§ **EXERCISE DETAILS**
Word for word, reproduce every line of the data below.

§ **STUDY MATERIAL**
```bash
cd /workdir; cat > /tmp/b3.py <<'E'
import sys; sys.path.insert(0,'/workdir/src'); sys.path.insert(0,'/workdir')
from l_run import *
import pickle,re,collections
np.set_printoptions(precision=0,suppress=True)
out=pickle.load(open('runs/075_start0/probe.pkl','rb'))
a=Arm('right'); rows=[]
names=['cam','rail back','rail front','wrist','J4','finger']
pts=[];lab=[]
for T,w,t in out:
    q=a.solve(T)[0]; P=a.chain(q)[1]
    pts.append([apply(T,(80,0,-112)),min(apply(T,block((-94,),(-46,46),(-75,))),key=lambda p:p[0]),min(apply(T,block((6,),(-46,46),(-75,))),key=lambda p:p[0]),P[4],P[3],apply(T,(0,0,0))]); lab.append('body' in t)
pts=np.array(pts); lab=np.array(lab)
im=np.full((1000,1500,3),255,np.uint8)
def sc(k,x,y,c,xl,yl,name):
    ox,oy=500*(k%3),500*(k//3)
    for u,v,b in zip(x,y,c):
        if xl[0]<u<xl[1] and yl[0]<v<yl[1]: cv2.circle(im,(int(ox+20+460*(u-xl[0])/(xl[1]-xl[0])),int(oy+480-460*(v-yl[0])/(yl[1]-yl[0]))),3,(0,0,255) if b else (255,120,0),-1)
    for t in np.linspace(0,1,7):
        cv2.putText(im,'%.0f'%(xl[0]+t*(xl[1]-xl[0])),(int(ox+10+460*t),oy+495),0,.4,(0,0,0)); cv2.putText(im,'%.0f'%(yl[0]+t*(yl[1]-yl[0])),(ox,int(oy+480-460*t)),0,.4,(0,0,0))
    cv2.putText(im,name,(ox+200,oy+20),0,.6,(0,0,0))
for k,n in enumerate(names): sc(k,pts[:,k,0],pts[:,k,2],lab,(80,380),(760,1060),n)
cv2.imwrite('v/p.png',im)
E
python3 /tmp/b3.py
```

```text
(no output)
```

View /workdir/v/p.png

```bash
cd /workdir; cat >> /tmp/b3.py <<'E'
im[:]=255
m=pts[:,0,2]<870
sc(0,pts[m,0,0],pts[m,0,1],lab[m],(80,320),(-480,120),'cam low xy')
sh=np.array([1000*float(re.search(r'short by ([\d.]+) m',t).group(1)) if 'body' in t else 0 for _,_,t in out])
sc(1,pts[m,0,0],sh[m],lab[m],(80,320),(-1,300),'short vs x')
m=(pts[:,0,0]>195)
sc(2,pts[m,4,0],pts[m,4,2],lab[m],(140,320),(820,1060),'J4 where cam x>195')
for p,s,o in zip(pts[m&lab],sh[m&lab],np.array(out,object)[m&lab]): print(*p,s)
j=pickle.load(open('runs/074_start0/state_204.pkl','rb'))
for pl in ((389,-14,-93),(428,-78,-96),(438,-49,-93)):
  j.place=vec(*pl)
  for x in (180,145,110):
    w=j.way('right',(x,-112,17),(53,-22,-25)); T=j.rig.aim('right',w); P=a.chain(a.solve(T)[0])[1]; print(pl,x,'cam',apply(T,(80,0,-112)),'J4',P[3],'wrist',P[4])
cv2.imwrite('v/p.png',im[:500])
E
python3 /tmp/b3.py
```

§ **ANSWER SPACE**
```bash
cd /workdir; cat > /tmp/b3.py <<'E'
import sys; sys.path.insert(0,'/workdir/src'); sys.path.insert(0,'/workdir')
from l_run import *
import pickle,re,collections
np.set_printoptions(precision=0,suppress=True)
out=pickle.load(open('runs/075_start0/probe.pkl','rb'))
a=Arm('right'); rows=[]
names=['cam','rail back','rail front','wrist','J4','finger']
pts=[];lab=[]
for T,w,t in out:
    q=a.solve(T)[0]; P=a.chain(q)[1]
    pts.append([apply(T,(80,0,-112)),min(apply(T,block((-94,),(-46,46),(-75,))),key=lambda p:p[0]),min(apply(T,block((6,),(-46,46),(-75,))),key=lambda p:p[0]),P[4],P[3],apply(T,(0,0,0))]); lab.append('body' in t)
pts=np.array(pts); lab=np.array(lab)
im=np.full((1000,1500,3),255,np.uint8)
def sc(k,x,y,c,xl,yl,name):
    ox,oy=500*(k%3),500*(k//3)
    for u,v,b in zip(x,y,c):
        if xl[0]<u<xl[1] and yl[0]<v<yl[1]: cv2.circle(im,(int(ox+20+460*(u-xl[0])/(xl[1]-xl[0])),int(oy+480-460*(v-yl[0])/(yl[1]-yl[0]))),3,(0,0,255) if b else (255,120,0),-1)
    for t in np.linspace(0,1,7):
        cv2.putText(im,'%.0f'%(xl[0]+t*(xl[1]-xl[0])),(int(ox+10+460*t),oy+495),0,.4,(0,0,0)); cv2.putText(im,'%.0f'%(yl[0]+t*(yl[1]-yl[0])),(ox,int(oy+480-460*t)),0,.4,(0,0,0))
    cv2.putText(im,name,(ox+200,oy+20),0,.6,(0,0,0))
for k,n in enumerate(names): sc(k,pts[:,k,0],pts[:,k,2],lab,(80,380),(760,1060),n)
cv2.imwrite('v/p.png',im)
E
python3 /tmp/b3.py
```

```text
(no output)
```

View /workdir/v/p.png

```bash
cd /workdir; cat >> /tmp/b3.py <<'E'
im[:]=255
m=pts[:,0,2]<870
sc(0,pts[m,0,0],pts[m,0,1],lab[m],(80,320),(-480,120),'cam low xy')
sh=np.array([1000*float(re.search(r'short by ([\d.]+) m',t).group(1)) if 'body' in t else 0 for _,_,t in out])
sc(1,pts[m,0,0],sh[m],lab[m],(80,320),(-1,300),'short vs x')
m=(pts[:,0,0]>195)
sc(2,pts[m,4,0],pts[m,4,2],lab[m],(140,320),(820,1060),'J4 where cam x>195')
for p,s,o in zip(pts[m&lab],sh[m&lab],np.array(out,object)[m&lab]): print(*p,s)
j=pickle.load(open('runs/074_start0/state_204.pkl','rb'))
for pl in ((389,-14,-93),(428,-78,-96),(438,-49,-93)):
  j.place=vec(*pl)
  for x in (180,145,110):
    w=j.way('right',(x,-112,17),(53,-22,-25)); T=j.rig.aim('right',w); P=a.chain(a.solve(T)[0])[1]; print(pl,x,'cam',apply(T,(80,0,-112)),'J4',P[3],'wrist',P[4])
cv2.imwrite('v/p.png',im[:500])
E
python3 /tmp/b3.py
```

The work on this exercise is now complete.